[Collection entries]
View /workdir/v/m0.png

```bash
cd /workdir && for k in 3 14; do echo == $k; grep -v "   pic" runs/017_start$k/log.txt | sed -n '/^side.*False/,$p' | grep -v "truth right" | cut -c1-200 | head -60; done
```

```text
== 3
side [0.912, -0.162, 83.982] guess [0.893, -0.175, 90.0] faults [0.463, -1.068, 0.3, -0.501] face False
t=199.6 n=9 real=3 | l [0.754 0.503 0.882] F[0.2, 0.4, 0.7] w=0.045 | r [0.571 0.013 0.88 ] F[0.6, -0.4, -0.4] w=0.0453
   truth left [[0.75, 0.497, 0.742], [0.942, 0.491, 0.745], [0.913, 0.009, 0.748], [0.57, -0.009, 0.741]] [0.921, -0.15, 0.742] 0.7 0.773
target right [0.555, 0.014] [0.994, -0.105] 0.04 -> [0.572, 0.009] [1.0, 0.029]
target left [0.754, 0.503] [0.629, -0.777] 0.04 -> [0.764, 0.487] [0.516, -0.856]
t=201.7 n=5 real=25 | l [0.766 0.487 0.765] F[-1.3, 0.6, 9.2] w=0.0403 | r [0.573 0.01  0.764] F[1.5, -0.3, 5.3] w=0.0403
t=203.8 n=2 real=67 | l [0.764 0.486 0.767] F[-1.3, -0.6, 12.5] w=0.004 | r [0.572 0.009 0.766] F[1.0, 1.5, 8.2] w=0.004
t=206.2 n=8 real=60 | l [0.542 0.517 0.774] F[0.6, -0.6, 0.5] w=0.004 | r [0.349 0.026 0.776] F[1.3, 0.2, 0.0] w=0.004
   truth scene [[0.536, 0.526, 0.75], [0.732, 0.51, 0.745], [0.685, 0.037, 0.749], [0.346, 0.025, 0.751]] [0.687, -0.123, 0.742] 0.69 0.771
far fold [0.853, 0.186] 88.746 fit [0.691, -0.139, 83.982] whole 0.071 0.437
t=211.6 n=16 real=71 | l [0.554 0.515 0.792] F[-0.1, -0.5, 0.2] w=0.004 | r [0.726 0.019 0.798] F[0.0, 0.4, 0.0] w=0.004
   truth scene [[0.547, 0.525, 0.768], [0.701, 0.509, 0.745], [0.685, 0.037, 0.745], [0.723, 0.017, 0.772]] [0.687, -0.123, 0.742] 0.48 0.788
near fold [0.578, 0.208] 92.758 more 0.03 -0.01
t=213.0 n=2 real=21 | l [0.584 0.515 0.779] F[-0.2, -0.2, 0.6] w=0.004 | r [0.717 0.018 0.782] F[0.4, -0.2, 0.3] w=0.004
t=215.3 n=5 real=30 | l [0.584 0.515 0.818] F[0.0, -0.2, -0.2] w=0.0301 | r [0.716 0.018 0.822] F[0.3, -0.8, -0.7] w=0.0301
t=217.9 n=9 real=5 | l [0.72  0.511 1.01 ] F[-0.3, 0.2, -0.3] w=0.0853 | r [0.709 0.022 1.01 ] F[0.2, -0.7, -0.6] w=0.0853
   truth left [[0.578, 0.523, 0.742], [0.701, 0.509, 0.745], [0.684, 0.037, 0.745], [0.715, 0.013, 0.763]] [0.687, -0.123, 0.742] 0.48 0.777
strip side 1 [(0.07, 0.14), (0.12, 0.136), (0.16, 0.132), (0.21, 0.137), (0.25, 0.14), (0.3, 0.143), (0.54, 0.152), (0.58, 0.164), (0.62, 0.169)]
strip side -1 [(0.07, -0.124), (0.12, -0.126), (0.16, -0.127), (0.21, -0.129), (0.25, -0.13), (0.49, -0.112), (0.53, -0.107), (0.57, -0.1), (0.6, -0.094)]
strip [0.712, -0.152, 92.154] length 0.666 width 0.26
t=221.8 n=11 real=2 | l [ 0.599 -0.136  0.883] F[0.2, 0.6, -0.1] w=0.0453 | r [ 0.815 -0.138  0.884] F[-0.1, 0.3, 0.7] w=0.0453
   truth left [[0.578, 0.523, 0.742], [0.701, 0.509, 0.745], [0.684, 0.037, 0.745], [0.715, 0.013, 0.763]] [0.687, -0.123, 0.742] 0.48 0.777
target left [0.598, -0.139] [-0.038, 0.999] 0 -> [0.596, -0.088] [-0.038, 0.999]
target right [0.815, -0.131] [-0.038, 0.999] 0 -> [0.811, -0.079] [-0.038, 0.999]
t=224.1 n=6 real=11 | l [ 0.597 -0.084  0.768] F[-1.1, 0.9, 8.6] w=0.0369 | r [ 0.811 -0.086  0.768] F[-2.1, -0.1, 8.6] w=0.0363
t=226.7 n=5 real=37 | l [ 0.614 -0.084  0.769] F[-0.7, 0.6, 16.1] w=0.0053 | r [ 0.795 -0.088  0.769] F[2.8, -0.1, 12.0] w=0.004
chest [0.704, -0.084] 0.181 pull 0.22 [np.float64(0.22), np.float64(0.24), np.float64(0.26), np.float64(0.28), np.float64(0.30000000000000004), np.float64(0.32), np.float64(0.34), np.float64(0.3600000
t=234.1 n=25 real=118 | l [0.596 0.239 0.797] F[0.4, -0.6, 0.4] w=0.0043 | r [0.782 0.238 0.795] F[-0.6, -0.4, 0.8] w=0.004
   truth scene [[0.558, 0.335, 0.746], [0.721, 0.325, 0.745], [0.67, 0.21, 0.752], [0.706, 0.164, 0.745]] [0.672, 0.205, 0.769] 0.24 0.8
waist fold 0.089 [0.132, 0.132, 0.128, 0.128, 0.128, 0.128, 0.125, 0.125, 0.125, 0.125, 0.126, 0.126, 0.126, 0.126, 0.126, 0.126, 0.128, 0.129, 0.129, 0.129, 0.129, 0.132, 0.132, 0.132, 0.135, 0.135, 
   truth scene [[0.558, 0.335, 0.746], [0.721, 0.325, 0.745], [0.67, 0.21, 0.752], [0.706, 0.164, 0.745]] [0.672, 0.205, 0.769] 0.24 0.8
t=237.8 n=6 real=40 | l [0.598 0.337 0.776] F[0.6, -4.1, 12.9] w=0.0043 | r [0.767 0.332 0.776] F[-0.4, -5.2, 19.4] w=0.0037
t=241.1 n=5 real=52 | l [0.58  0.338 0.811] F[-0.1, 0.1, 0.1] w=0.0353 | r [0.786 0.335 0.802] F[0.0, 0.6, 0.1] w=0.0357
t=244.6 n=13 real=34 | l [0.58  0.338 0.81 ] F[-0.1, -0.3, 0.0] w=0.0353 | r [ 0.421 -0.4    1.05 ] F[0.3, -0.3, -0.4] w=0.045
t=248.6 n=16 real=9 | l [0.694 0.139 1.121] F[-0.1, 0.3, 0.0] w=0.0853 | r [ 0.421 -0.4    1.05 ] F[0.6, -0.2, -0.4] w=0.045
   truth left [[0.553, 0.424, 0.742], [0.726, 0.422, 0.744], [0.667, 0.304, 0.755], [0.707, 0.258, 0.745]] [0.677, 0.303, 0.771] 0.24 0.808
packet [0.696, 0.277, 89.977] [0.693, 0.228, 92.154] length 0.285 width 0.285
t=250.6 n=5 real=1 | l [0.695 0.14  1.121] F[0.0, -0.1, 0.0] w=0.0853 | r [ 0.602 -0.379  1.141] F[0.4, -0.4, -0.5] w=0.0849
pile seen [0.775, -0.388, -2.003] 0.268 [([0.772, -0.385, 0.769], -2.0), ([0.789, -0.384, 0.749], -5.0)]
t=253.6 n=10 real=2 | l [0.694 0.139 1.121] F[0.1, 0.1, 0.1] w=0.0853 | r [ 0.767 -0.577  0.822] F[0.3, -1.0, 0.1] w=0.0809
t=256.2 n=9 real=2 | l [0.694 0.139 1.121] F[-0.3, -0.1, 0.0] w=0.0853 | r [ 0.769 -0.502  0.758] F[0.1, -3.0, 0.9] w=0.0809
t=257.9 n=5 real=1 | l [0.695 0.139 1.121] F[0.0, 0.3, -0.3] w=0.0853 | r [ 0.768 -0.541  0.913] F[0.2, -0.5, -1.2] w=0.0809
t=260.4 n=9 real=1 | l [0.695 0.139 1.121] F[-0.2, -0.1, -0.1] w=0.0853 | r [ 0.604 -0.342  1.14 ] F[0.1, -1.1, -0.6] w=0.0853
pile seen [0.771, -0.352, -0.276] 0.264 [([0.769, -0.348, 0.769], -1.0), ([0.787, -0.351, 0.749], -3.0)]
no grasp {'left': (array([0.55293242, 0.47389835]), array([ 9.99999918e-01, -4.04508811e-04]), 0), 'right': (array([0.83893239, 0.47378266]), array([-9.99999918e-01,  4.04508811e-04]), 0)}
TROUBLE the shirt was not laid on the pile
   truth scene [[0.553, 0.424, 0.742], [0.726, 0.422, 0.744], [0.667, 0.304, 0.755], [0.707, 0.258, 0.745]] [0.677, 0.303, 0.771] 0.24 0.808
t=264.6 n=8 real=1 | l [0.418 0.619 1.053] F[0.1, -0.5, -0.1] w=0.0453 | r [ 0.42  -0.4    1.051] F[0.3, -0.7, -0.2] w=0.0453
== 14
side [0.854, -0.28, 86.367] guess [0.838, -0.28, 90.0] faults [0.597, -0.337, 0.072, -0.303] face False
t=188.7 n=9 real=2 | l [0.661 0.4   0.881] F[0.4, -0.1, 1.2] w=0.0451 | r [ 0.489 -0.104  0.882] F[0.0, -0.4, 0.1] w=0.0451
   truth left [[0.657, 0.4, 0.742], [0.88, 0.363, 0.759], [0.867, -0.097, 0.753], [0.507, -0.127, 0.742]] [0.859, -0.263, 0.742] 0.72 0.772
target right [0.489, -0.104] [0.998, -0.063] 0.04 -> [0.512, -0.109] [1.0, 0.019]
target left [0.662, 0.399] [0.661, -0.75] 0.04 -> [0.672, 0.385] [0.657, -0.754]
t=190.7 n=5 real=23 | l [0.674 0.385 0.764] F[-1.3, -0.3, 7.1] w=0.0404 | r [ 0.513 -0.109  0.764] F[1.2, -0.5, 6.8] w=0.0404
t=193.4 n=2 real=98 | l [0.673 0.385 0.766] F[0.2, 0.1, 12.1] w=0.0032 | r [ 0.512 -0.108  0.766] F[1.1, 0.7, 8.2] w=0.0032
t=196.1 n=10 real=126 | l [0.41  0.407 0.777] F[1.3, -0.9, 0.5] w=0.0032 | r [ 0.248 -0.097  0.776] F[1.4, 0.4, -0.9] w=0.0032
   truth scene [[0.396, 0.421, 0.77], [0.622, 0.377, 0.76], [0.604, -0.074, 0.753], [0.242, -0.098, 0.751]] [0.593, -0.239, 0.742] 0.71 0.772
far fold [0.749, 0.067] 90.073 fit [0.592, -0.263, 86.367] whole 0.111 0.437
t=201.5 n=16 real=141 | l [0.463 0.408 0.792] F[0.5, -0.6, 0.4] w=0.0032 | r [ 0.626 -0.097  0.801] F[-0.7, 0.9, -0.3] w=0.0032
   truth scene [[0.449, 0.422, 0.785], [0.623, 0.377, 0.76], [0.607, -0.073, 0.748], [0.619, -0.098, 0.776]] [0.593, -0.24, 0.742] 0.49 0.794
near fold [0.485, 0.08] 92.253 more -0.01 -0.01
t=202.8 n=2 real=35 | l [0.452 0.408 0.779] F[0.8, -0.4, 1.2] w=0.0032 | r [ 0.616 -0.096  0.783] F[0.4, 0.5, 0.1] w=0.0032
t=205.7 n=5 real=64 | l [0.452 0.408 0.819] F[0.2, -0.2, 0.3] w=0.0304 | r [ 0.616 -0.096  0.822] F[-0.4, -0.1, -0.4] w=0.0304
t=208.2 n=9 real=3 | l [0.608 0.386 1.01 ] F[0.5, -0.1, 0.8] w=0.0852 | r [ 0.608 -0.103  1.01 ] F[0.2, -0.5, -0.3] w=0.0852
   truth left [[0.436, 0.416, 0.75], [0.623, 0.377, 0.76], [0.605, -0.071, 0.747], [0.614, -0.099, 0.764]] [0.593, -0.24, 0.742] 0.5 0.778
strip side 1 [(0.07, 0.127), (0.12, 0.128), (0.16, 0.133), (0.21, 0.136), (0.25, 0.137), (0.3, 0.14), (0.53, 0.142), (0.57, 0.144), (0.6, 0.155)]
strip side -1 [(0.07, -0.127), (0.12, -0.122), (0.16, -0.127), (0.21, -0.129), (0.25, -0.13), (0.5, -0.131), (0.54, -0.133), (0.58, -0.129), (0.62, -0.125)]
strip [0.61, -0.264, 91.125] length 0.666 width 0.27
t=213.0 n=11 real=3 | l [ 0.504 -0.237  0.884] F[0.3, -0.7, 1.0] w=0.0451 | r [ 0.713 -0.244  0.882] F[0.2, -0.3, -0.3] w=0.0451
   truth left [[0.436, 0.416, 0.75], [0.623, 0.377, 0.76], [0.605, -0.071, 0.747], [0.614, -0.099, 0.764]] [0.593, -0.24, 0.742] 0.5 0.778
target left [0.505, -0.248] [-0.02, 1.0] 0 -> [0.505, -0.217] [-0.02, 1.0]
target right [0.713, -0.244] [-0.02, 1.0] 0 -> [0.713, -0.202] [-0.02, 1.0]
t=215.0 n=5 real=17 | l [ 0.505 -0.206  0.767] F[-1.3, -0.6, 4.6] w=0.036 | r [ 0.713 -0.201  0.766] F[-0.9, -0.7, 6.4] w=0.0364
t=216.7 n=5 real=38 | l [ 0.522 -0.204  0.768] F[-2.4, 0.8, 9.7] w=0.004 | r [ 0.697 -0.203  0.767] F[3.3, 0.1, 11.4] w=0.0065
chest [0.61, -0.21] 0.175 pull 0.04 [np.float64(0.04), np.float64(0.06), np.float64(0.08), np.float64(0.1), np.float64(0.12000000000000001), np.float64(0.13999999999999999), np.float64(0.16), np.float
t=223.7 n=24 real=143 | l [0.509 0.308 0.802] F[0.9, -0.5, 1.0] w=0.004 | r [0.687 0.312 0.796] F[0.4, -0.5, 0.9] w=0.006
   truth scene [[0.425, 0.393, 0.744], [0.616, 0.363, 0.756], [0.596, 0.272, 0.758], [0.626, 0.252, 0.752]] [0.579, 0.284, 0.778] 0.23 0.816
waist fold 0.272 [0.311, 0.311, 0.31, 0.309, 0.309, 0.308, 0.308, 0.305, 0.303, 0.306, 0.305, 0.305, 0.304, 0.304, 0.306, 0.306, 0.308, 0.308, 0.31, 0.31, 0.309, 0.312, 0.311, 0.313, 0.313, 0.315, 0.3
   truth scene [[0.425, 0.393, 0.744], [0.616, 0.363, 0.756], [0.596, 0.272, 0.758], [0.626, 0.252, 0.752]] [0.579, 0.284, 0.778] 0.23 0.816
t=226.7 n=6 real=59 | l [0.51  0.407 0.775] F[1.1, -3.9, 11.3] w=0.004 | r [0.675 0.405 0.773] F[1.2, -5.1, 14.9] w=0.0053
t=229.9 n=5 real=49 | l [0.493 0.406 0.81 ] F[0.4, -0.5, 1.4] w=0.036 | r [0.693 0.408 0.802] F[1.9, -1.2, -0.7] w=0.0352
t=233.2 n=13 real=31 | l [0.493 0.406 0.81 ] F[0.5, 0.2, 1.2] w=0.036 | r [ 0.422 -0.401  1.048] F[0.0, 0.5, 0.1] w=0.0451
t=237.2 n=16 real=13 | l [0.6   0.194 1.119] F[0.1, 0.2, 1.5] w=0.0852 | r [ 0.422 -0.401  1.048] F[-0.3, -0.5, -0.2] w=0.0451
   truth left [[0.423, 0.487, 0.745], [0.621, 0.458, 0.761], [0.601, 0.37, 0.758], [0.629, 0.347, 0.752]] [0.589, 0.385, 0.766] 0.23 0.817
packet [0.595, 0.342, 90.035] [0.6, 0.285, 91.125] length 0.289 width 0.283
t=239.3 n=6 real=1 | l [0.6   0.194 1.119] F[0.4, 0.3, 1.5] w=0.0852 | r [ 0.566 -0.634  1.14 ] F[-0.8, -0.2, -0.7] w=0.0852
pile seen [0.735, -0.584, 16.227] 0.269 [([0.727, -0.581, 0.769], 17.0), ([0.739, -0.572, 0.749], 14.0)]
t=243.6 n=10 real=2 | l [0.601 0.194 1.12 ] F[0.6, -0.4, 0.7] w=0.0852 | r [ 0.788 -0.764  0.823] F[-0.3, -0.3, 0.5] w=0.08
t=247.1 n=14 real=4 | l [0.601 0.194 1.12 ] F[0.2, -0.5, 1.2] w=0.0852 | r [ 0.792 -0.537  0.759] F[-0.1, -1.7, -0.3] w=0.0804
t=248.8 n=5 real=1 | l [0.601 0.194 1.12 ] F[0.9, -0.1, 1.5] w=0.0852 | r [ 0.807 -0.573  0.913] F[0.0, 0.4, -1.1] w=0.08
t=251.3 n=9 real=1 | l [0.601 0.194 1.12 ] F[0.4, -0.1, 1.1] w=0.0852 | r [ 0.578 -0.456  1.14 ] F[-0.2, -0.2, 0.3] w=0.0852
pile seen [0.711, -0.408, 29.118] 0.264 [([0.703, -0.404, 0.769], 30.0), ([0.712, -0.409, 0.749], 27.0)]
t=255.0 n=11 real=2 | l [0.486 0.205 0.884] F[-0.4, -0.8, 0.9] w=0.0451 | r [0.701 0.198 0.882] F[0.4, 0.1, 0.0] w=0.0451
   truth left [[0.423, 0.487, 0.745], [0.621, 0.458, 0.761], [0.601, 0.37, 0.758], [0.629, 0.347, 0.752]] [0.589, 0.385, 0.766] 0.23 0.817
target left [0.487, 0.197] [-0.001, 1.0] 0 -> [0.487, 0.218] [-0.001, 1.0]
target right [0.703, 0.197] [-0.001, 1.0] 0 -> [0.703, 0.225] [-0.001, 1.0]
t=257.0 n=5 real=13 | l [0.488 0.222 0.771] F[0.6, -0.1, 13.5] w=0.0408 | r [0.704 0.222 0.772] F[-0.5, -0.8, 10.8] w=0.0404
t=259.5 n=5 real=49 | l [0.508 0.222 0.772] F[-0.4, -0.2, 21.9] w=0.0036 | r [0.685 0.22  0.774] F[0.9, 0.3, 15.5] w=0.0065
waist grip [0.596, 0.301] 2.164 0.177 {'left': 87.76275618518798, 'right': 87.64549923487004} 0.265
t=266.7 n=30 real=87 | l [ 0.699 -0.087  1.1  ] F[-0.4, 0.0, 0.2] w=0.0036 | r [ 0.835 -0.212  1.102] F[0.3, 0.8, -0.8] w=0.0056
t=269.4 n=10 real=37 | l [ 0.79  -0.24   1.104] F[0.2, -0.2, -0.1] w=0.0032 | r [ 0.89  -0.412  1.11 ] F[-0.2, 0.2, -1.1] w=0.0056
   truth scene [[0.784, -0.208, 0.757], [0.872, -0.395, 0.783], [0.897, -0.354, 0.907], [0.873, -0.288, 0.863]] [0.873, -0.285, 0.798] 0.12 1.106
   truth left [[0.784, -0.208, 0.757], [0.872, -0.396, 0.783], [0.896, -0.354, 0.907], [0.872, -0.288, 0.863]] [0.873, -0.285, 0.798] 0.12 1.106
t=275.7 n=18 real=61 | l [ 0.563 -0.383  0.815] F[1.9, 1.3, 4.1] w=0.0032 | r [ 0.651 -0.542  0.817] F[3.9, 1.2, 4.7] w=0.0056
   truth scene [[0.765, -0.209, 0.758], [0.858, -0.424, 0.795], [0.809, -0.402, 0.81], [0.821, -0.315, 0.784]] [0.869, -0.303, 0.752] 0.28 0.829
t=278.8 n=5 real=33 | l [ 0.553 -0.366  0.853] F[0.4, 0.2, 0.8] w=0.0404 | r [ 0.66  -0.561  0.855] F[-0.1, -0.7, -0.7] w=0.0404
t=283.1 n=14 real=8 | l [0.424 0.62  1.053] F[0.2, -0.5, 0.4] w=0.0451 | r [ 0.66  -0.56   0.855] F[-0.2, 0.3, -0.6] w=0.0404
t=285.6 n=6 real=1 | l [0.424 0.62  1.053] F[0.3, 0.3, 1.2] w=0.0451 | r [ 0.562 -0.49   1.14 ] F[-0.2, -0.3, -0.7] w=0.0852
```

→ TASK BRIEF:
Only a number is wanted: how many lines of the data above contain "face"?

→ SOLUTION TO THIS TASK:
2